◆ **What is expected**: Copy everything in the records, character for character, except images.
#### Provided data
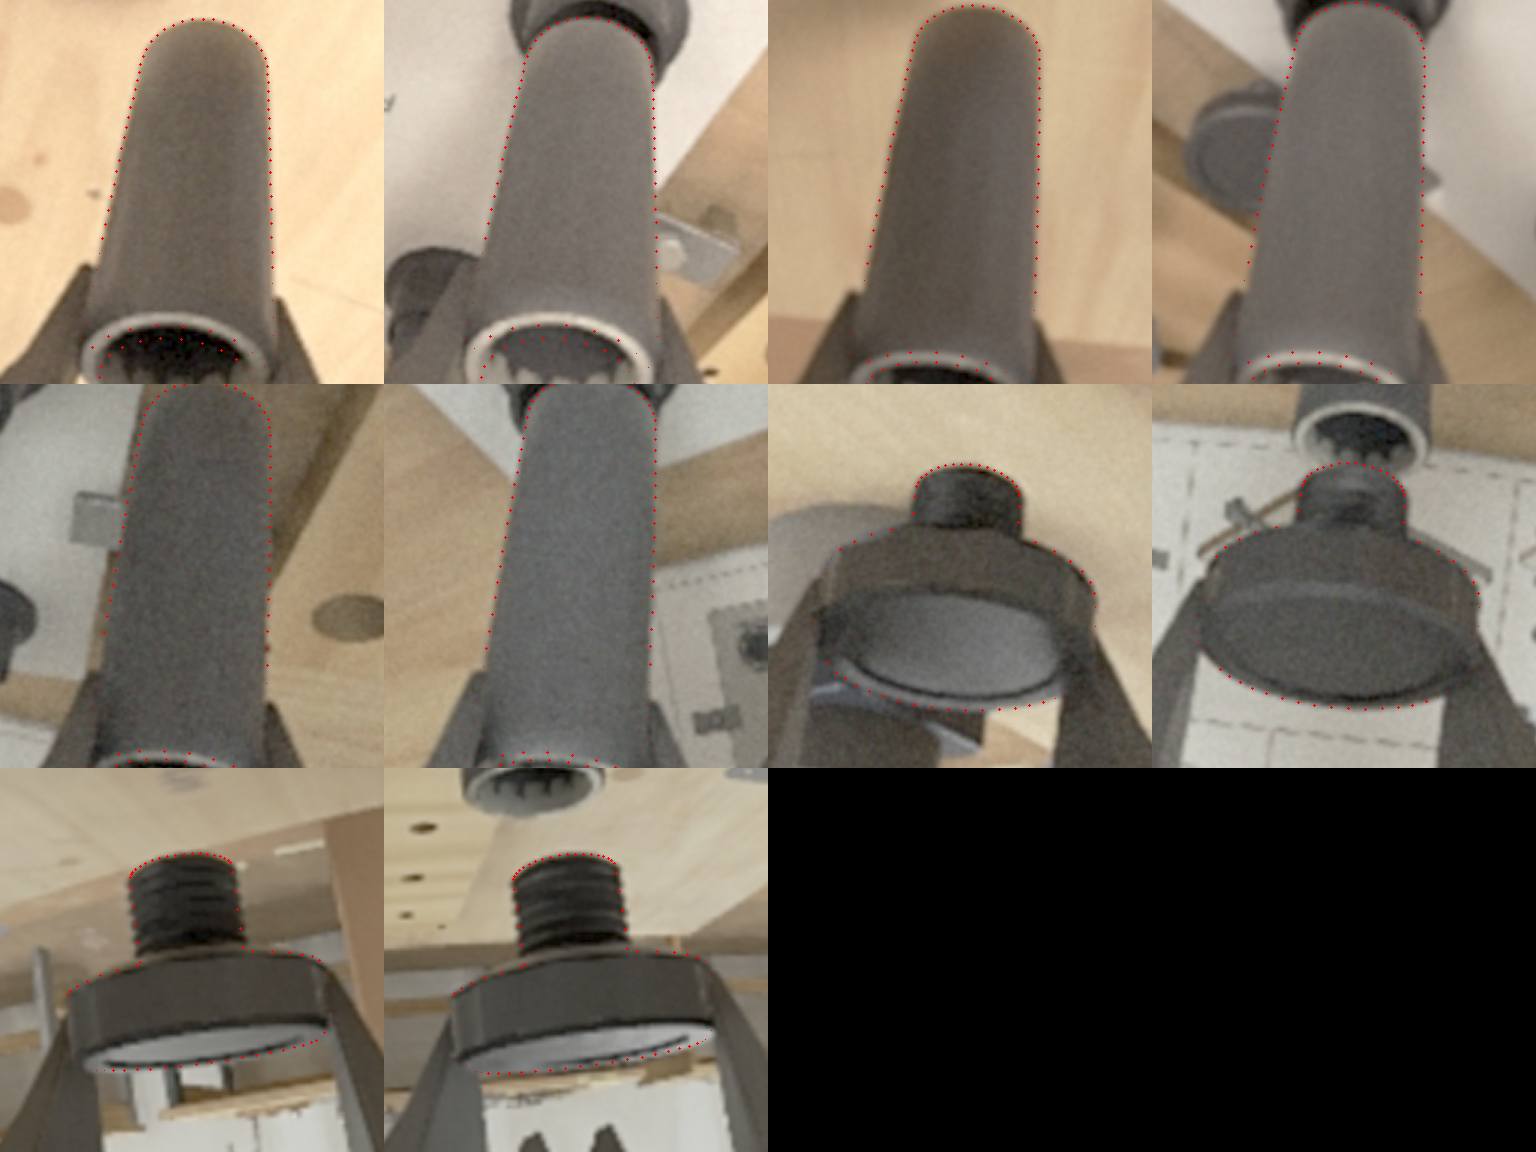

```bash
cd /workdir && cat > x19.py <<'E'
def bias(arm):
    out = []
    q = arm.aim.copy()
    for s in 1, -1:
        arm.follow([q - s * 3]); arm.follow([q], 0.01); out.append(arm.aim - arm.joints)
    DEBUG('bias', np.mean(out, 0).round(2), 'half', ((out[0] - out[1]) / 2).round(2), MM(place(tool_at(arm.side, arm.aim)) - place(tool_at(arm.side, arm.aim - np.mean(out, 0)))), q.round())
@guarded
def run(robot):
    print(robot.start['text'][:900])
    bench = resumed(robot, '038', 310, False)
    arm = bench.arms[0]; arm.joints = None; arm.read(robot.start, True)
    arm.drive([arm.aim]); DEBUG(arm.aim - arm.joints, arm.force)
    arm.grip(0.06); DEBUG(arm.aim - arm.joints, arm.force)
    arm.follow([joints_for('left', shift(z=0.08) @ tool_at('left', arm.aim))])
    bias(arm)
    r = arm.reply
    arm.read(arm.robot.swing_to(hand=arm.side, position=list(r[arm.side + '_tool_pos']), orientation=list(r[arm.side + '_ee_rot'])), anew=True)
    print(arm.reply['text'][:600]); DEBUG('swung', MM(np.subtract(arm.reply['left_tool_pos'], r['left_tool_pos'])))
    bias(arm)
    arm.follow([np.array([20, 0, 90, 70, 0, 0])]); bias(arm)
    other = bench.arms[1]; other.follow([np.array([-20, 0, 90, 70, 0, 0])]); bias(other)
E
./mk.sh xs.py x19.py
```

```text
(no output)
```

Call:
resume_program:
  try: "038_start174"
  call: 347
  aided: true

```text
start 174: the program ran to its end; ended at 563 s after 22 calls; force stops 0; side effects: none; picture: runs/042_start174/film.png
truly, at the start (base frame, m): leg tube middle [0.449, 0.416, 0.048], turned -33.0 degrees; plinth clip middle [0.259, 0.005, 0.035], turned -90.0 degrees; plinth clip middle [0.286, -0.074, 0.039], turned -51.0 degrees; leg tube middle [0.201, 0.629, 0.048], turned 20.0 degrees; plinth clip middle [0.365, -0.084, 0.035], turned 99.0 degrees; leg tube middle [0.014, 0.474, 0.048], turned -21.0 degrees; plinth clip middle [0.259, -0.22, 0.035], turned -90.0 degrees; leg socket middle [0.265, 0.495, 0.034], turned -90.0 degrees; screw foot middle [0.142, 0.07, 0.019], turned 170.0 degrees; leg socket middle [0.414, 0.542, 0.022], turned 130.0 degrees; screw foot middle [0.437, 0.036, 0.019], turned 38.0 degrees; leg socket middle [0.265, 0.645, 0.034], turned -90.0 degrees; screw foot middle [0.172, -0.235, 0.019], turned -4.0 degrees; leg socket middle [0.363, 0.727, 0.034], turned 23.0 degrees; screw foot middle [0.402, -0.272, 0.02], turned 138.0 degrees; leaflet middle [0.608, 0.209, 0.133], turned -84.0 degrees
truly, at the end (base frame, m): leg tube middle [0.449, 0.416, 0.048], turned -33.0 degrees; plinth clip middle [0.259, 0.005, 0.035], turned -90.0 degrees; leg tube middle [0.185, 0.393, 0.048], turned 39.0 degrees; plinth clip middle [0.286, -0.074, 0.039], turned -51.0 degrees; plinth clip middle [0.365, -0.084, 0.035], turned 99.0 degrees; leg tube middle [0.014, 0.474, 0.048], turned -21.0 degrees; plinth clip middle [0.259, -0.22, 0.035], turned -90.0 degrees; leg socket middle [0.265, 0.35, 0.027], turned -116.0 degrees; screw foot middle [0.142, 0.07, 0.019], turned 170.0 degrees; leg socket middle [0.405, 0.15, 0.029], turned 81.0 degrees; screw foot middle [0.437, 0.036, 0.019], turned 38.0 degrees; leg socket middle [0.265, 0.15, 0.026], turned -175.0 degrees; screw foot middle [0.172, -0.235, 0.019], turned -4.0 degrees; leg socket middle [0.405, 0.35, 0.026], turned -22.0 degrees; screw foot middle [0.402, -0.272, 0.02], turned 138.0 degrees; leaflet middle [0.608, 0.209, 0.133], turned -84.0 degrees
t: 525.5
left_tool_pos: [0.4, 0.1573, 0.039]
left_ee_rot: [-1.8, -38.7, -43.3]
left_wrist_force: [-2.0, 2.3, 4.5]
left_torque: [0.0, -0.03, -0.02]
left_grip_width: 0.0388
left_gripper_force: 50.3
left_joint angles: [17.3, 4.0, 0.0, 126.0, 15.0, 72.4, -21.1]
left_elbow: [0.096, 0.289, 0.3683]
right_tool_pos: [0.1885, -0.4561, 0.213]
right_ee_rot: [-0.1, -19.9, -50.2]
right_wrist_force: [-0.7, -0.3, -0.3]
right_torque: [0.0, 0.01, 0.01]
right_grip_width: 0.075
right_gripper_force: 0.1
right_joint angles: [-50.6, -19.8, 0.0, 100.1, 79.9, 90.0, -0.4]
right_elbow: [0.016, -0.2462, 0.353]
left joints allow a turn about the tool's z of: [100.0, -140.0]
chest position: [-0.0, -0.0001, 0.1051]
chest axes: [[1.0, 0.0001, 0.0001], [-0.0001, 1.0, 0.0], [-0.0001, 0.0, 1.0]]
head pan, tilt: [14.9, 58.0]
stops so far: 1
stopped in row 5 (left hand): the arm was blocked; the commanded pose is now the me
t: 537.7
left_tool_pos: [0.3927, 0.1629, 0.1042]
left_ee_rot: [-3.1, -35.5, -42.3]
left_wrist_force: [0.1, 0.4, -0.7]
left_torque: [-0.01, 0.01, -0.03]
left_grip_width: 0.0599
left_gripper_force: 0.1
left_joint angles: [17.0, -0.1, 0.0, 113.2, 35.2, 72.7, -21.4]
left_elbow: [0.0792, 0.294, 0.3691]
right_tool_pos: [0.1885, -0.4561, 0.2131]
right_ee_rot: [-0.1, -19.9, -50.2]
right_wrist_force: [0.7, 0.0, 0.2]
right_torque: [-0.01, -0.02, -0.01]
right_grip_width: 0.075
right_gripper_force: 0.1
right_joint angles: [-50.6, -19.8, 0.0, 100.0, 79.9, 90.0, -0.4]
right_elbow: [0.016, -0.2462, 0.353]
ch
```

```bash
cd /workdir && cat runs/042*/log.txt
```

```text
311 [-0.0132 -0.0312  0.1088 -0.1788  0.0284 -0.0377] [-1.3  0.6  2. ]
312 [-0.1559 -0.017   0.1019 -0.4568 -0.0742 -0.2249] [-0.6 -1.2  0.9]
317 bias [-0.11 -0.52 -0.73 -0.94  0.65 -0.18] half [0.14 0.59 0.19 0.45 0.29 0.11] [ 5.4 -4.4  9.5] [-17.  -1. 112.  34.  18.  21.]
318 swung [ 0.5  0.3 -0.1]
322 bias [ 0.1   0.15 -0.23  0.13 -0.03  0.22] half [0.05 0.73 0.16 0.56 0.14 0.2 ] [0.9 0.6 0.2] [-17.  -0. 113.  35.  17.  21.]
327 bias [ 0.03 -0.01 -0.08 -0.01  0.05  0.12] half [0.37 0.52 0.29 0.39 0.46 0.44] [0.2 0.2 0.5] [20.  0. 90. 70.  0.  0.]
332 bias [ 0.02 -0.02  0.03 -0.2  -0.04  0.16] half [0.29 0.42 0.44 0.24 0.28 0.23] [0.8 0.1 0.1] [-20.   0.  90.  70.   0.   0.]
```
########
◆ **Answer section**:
```bash
cd /workdir && cat > x19.py <<'E'
def bias(arm):
    out = []
    q = arm.aim.copy()
    for s in 1, -1:
        arm.follow([q - s * 3]); arm.follow([q], 0.01); out.append(arm.aim - arm.joints)
    DEBUG('bias', np.mean(out, 0).round(2), 'half', ((out[0] - out[1]) / 2).round(2), MM(place(tool_at(arm.side, arm.aim)) - place(tool_at(arm.side, arm.aim - np.mean(out, 0)))), q.round())
@guarded
def run(robot):
    print(robot.start['text'][:900])
    bench = resumed(robot, '038', 310, False)
    arm = bench.arms[0]; arm.joints = None; arm.read(robot.start, True)
    arm.drive([arm.aim]); DEBUG(arm.aim - arm.joints, arm.force)
    arm.grip(0.06); DEBUG(arm.aim - arm.joints, arm.force)
    arm.follow([joints_for('left', shift(z=0.08) @ tool_at('left', arm.aim))])
    bias(arm)
    r = arm.reply
    arm.read(arm.robot.swing_to(hand=arm.side, position=list(r[arm.side + '_tool_pos']), orientation=list(r[arm.side + '_ee_rot'])), anew=True)
    print(arm.reply['text'][:600]); DEBUG('swung', MM(np.subtract(arm.reply['left_tool_pos'], r['left_tool_pos'])))
    bias(arm)
    arm.follow([np.array([20, 0, 90, 70, 0, 0])]); bias(arm)
    other = bench.arms[1]; other.follow([np.array([-20, 0, 90, 70, 0, 0])]); bias(other)
E
./mk.sh xs.py x19.py
```

```text
(no output)
```

Call:
resume_program:
  try: "038_start174"
  call: 347
  aided: true

```text
start 174: the program ran to its end; ended at 563 s after 22 calls; force stops 0; side effects: none; picture: runs/042_start174/film.png
truly, at the start (base frame, m): leg tube middle [0.449, 0.416, 0.048], turned -33.0 degrees; plinth clip middle [0.259, 0.005, 0.035], turned -90.0 degrees; plinth clip middle [0.286, -0.074, 0.039], turned -51.0 degrees; leg tube middle [0.201, 0.629, 0.048], turned 20.0 degrees; plinth clip middle [0.365, -0.084, 0.035], turned 99.0 degrees; leg tube middle [0.014, 0.474, 0.048], turned -21.0 degrees; plinth clip middle [0.259, -0.22, 0.035], turned -90.0 degrees; leg socket middle [0.265, 0.495, 0.034], turned -90.0 degrees; screw foot middle [0.142, 0.07, 0.019], turned 170.0 degrees; leg socket middle [0.414, 0.542, 0.022], turned 130.0 degrees; screw foot middle [0.437, 0.036, 0.019], turned 38.0 degrees; leg socket middle [0.265, 0.645, 0.034], turned -90.0 degrees; screw foot middle [0.172, -0.235, 0.019], turned -4.0 degrees; leg socket middle [0.363, 0.727, 0.034], turned 23.0 degrees; screw foot middle [0.402, -0.272, 0.02], turned 138.0 degrees; leaflet middle [0.608, 0.209, 0.133], turned -84.0 degrees
truly, at the end (base frame, m): leg tube middle [0.449, 0.416, 0.048], turned -33.0 degrees; plinth clip middle [0.259, 0.005, 0.035], turned -90.0 degrees; leg tube middle [0.185, 0.393, 0.048], turned 39.0 degrees; plinth clip middle [0.286, -0.074, 0.039], turned -51.0 degrees; plinth clip middle [0.365, -0.084, 0.035], turned 99.0 degrees; leg tube middle [0.014, 0.474, 0.048], turned -21.0 degrees; plinth clip middle [0.259, -0.22, 0.035], turned -90.0 degrees; leg socket middle [0.265, 0.35, 0.027], turned -116.0 degrees; screw foot middle [0.142, 0.07, 0.019], turned 170.0 degrees; leg socket middle [0.405, 0.15, 0.029], turned 81.0 degrees; screw foot middle [0.437, 0.036, 0.019], turned 38.0 degrees; leg socket middle [0.265, 0.15, 0.026], turned -175.0 degrees; screw foot middle [0.172, -0.235, 0.019], turned -4.0 degrees; leg socket middle [0.405, 0.35, 0.026], turned -22.0 degrees; screw foot middle [0.402, -0.272, 0.02], turned 138.0 degrees; leaflet middle [0.608, 0.209, 0.133], turned -84.0 degrees
t: 525.5
left_tool_pos: [0.4, 0.1573, 0.039]
left_ee_rot: [-1.8, -38.7, -43.3]
left_wrist_force: [-2.0, 2.3, 4.5]
left_torque: [0.0, -0.03, -0.02]
left_grip_width: 0.0388
left_gripper_force: 50.3
left_joint angles: [17.3, 4.0, 0.0, 126.0, 15.0, 72.4, -21.1]
left_elbow: [0.096, 0.289, 0.3683]
right_tool_pos: [0.1885, -0.4561, 0.213]
right_ee_rot: [-0.1, -19.9, -50.2]
right_wrist_force: [-0.7, -0.3, -0.3]
right_torque: [0.0, 0.01, 0.01]
right_grip_width: 0.075
right_gripper_force: 0.1
right_joint angles: [-50.6, -19.8, 0.0, 100.1, 79.9, 90.0, -0.4]
right_elbow: [0.016, -0.2462, 0.353]
left joints allow a turn about the tool's z of: [100.0, -140.0]
chest position: [-0.0, -0.0001, 0.1051]
chest axes: [[1.0, 0.0001, 0.0001], [-0.0001, 1.0, 0.0], [-0.0001, 0.0, 1.0]]
head pan, tilt: [14.9, 58.0]
stops so far: 1
stopped in row 5 (left hand): the arm was blocked; the commanded pose is now the me
t: 537.7
left_tool_pos: [0.3927, 0.1629, 0.1042]
left_ee_rot: [-3.1, -35.5, -42.3]
left_wrist_force: [0.1, 0.4, -0.7]
left_torque: [-0.01, 0.01, -0.03]
left_grip_width: 0.0599
left_gripper_force: 0.1
left_joint angles: [17.0, -0.1, 0.0, 113.2, 35.2, 72.7, -21.4]
left_elbow: [0.0792, 0.294, 0.3691]
right_tool_pos: [0.1885, -0.4561, 0.2131]
right_ee_rot: [-0.1, -19.9, -50.2]
right_wrist_force: [0.7, 0.0, 0.2]
right_torque: [-0.01, -0.02, -0.01]
right_grip_width: 0.075
right_gripper_force: 0.1
right_joint angles: [-50.6, -19.8, 0.0, 100.0, 79.9, 90.0, -0.4]
right_elbow: [0.016, -0.2462, 0.353]
ch
```

```bash
cd /workdir && cat runs/042*/log.txt
```

```text
311 [-0.0132 -0.0312  0.1088 -0.1788  0.0284 -0.0377] [-1.3  0.6  2. ]
312 [-0.1559 -0.017   0.1019 -0.4568 -0.0742 -0.2249] [-0.6 -1.2  0.9]
317 bias [-0.11 -0.52 -0.73 -0.94  0.65 -0.18] half [0.14 0.59 0.19 0.45 0.29 0.11] [ 5.4 -4.4  9.5] [-17.  -1. 112.  34.  18.  21.]
318 swung [ 0.5  0.3 -0.1]
322 bias [ 0.1   0.15 -0.23  0.13 -0.03  0.22] half [0.05 0.73 0.16 0.56 0.14 0.2 ] [0.9 0.6 0.2] [-17.  -0. 113.  35.  17.  21.]
327 bias [ 0.03 -0.01 -0.08 -0.01  0.05  0.12] half [0.37 0.52 0.29 0.39 0.46 0.44] [0.2 0.2 0.5] [20.  0. 90. 70.  0.  0.]
332 bias [ 0.02 -0.02  0.03 -0.2  -0.04  0.16] half [0.29 0.42 0.44 0.24 0.28 0.23] [0.8 0.1 0.1] [-20.   0.  90.  70.   0.   0.]
```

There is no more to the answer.